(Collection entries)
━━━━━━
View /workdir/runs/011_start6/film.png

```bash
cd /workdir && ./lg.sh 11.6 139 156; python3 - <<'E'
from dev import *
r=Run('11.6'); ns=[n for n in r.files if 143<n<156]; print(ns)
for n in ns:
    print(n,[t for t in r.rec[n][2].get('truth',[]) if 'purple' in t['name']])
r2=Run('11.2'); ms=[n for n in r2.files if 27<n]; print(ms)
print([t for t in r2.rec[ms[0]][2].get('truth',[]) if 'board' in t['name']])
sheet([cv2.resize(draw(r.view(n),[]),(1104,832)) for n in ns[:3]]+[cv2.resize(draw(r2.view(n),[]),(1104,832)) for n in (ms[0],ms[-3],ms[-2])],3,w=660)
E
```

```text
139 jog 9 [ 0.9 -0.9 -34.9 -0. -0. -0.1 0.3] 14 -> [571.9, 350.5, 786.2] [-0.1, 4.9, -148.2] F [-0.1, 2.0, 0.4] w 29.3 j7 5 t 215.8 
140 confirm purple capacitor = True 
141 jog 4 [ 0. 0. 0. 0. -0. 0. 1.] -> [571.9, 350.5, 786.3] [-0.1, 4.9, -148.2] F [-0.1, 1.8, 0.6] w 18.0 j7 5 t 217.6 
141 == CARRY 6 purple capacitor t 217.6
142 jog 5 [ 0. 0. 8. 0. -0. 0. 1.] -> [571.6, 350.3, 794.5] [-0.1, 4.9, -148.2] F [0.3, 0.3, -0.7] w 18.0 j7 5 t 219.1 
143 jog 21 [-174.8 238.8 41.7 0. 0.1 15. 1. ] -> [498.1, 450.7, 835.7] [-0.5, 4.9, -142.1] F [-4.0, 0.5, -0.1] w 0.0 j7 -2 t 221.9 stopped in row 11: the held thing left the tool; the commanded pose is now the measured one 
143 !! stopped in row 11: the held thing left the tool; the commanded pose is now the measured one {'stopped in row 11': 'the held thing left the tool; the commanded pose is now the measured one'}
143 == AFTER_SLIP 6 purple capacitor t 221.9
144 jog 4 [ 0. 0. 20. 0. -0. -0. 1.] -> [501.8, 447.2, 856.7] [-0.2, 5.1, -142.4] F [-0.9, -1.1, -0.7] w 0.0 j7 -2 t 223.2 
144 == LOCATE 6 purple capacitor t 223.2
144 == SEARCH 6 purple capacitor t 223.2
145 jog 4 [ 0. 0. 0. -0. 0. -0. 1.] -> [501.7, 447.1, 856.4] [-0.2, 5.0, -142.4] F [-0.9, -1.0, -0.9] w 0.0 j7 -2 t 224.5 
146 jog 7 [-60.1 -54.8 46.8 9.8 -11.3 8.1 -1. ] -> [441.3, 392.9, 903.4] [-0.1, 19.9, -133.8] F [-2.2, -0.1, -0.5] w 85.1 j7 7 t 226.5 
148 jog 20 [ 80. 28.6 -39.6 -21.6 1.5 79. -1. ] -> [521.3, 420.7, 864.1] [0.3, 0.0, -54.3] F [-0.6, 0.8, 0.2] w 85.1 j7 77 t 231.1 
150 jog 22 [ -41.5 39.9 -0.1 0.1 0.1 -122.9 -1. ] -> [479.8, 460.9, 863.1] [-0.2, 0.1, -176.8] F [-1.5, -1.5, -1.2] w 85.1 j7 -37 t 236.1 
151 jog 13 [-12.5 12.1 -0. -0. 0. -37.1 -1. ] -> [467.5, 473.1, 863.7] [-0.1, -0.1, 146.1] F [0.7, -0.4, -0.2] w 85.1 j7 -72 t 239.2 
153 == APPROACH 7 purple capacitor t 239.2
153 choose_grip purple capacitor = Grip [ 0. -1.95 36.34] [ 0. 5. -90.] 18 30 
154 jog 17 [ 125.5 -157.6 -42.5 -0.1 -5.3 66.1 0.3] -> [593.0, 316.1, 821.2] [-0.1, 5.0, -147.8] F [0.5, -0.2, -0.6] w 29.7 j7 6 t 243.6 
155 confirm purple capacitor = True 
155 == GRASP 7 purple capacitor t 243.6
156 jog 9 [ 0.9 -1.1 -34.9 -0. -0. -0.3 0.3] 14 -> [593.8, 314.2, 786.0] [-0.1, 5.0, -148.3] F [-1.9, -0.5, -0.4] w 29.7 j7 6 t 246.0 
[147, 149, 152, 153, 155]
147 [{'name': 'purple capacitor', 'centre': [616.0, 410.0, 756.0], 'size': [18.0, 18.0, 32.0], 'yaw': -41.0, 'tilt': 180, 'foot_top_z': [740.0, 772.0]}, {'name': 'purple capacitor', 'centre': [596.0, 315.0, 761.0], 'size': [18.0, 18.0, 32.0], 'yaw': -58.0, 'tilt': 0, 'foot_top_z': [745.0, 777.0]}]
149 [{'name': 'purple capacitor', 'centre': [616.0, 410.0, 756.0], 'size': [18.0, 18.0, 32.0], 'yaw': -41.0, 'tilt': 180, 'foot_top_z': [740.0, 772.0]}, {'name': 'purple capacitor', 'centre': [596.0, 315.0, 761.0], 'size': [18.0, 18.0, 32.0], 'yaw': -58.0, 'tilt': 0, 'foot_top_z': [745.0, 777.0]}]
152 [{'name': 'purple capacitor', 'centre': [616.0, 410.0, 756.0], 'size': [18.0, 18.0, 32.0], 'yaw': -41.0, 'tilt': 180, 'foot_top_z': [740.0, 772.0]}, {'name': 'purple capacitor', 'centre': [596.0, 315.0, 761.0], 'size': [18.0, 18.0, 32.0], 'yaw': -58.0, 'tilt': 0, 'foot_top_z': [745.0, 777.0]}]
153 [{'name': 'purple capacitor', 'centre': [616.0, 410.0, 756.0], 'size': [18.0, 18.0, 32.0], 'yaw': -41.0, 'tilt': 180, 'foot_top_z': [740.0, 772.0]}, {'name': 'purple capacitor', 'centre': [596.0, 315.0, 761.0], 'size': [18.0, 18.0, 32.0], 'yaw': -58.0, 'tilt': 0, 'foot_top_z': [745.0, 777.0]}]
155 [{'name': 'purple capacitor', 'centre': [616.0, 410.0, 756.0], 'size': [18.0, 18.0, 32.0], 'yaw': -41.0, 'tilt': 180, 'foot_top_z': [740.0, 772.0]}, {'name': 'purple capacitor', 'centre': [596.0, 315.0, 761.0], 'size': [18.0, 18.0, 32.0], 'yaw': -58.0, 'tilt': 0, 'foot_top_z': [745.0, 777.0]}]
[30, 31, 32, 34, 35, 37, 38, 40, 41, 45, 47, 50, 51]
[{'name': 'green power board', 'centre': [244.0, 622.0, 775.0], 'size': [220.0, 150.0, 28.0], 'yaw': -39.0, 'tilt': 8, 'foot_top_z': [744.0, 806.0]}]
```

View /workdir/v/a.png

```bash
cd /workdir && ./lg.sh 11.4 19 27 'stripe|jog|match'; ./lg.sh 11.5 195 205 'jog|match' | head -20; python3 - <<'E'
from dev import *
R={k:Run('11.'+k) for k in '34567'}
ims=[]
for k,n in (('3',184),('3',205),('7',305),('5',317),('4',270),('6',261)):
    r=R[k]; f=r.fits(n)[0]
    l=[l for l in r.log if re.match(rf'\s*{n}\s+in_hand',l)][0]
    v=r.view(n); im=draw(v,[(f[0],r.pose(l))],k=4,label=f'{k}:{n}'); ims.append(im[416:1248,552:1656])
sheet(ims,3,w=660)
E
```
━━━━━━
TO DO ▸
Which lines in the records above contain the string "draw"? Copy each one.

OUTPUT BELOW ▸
sheet([cv2.resize(draw(r.view(n),[]),(1104,832)) for n in ns[:3]]+[cv2.resize(draw(r2.view(n),[]),(1104,832)) for n in (ms[0],ms[-3],ms[-2])],3,w=660)
    v=r.view(n); im=draw(v,[(f[0],r.pose(l))],k=4,label=f'{k}:{n}'); ims.append(im[416:1248,552:1656])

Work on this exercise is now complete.